Sort Order for Find and Listers

Sort sequences between normal Listers and a Find aren't the same.


Find results is on the left and regular Lister on the right.

Is there a setting(s) to make them the same? (I prefer the Find order as logically I like a blank being lower than something else...)

See the Display tab under Tools -> Folder Options, or when editing Folder Formats in Preferences. There are options to control numeric sorting and word/hyphen sorting.

Also, if you're looking at the Fonts folder it's also possible that Explorer is handling its display, not Opus. That depends on what you have set under Preferences - Folders - Virtual Folders.


Thank you for the response.

My problem is there a different sequence for the same data depending whether it's being displayed from a Lister or from the Find panel.

Is there another Preferences or Options for the Find panel?

(These examples were fonts but not from the Windows/Font directory.)

BTW when I changed from:

[quote]Replace Explorer for all file system folders (recommended)[/quote]To:[quote]Replace Explorer for all folders[/quote]the thumbnail View displayed thumbnails in the Windows/Font directory as you'd hope.

AFAIK there aren't any settings to change the sort order of results displayed in the Find window.

However, I don't think there's much reason to display results in the Find window at all.

You can output Find results to a collection which is displayed in a lister. There you get the same sorting, display modes, toolbar buttons and so on that you get with any other directory, unlike the Find window which is fairly limited.

Both the standalone Find window and the Find panel (i.e. the Utility Panel that you can toggle on to the bottom of the lister window) can send results to a collection.

Didn't you say you were happy with the way the Find panel sorts things and wanted to change the way the lister sorts? You should be able to do that via Folder Options.

The Explorer Replacement settings won't affect how anything is displayed within Opus. They will only affect whether double-clicking (or otherwise launching) a folder from outside of Opus opens an Opus window or an Explorer window. Navigation within Opus always stays within Opus.

The Virtual Folders settings were the ones I mentioned. Changing those will affect how some folders are displayed within Opus. If a folder is treated as virtual then Opus uses Explorer's components (running inside of the Opus window) to display that folder. If a folder is treated as real then Opus display is by itself, without using Explorer at all, showing the real files and directories instead of the "virtual" view of them which Explorer pretends exists.

If you're just viewing a normal directory with some font files in it then it doesn't matter either way. Only some special folders have a "virtual" version of themselves. Windows\Fonts is one such folder. (The Internet Explorer cache is another one.)

Thanks again, leo, for the fast response. I will look closely at what you recommend though I haven't found a need for collections before.

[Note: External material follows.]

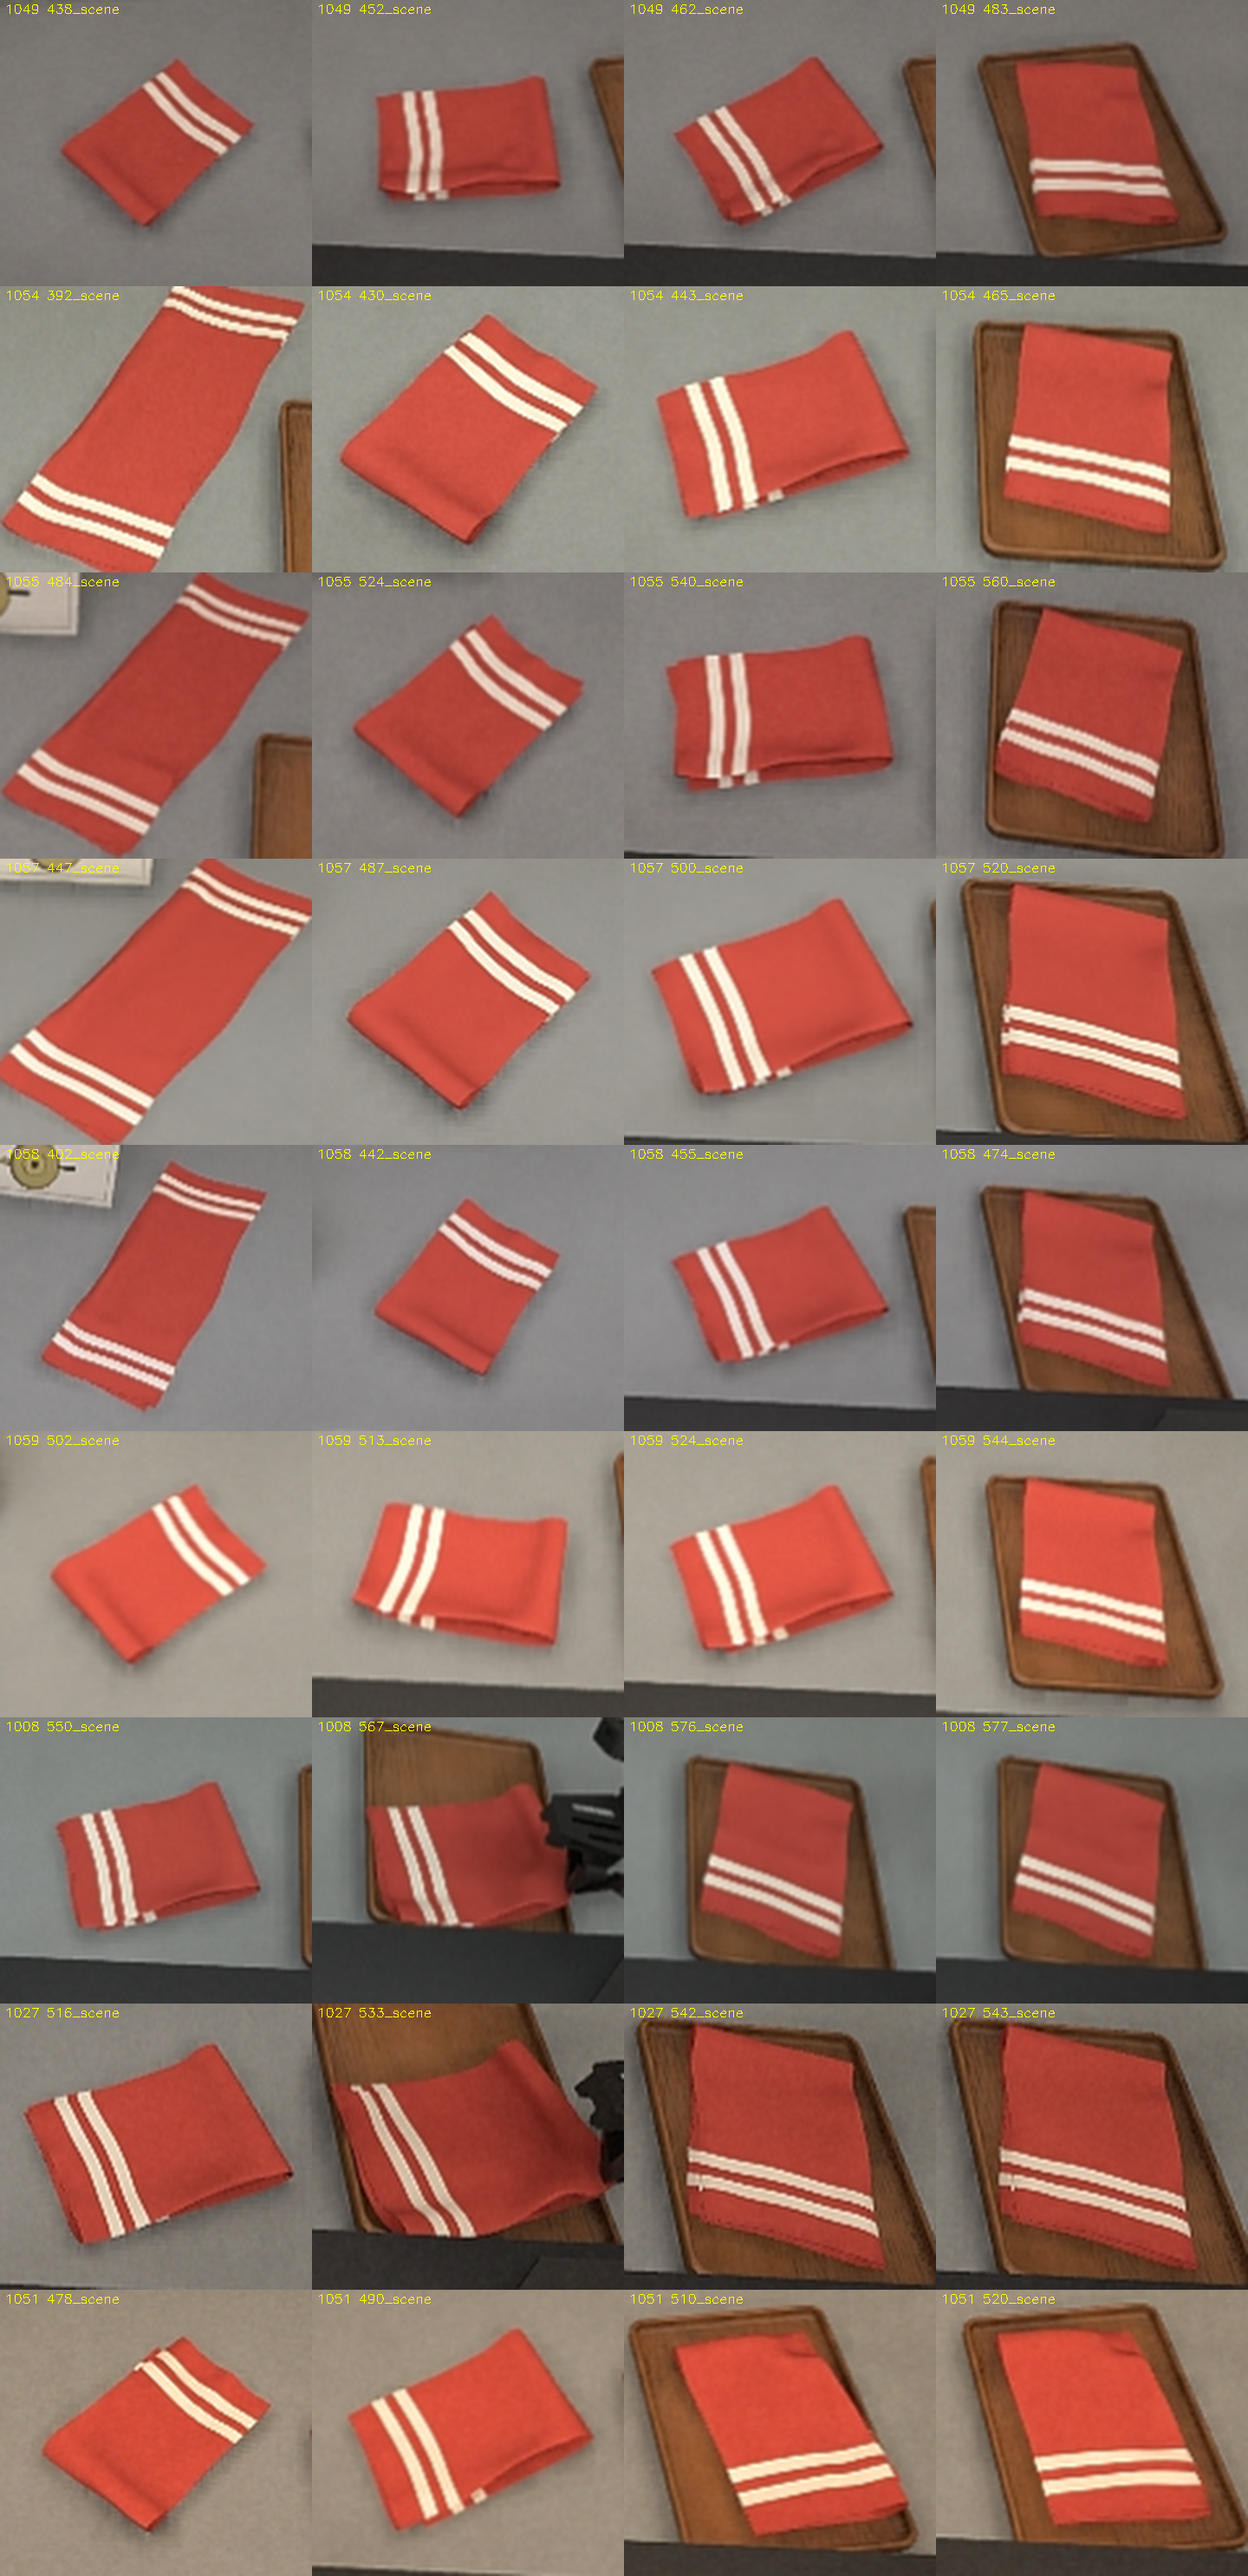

However, it would seem that such inconsistency should be repaired. It also seems a shame to have to do something some other way because of an obvious program design/execution bug!!

If it were up to me the inconsistency would be repaired by removing the Find window (or at least display of results in it) completely. Or everyone just pretends that it doesn't exist. Problem solved. :slight_smile:

Personally, I don't think it would be worth GPSoftware's time improving the standalone Find window when there's no real reason to use it anymore. They improved it by making it redundant. It's a left-over from the past, IMO. (Maybe GPSoftware feel differently though. I can't speak for them. That's just my personal take on it.)

If you remove the Find window that doesn't mean you remove the Search capability does it? I've not been keeping up with the progress here so how does one search for a file name or contents nowadays if not with the Find window?

I didn't like my first reading of Collections. I don't want to establish a physical group of records every time I do a search as I do many searches every day. Especially if I could get in trouble deleting them...

Leo is talking about the find window - not the built in find pane.

The Find panel has been in Opus for a long time: Tools -> Find Panel.

The results overwrite the previous set of results (unless you manually change the output name) so you won't accumulate a new collection every time you search unless you do so on purpose.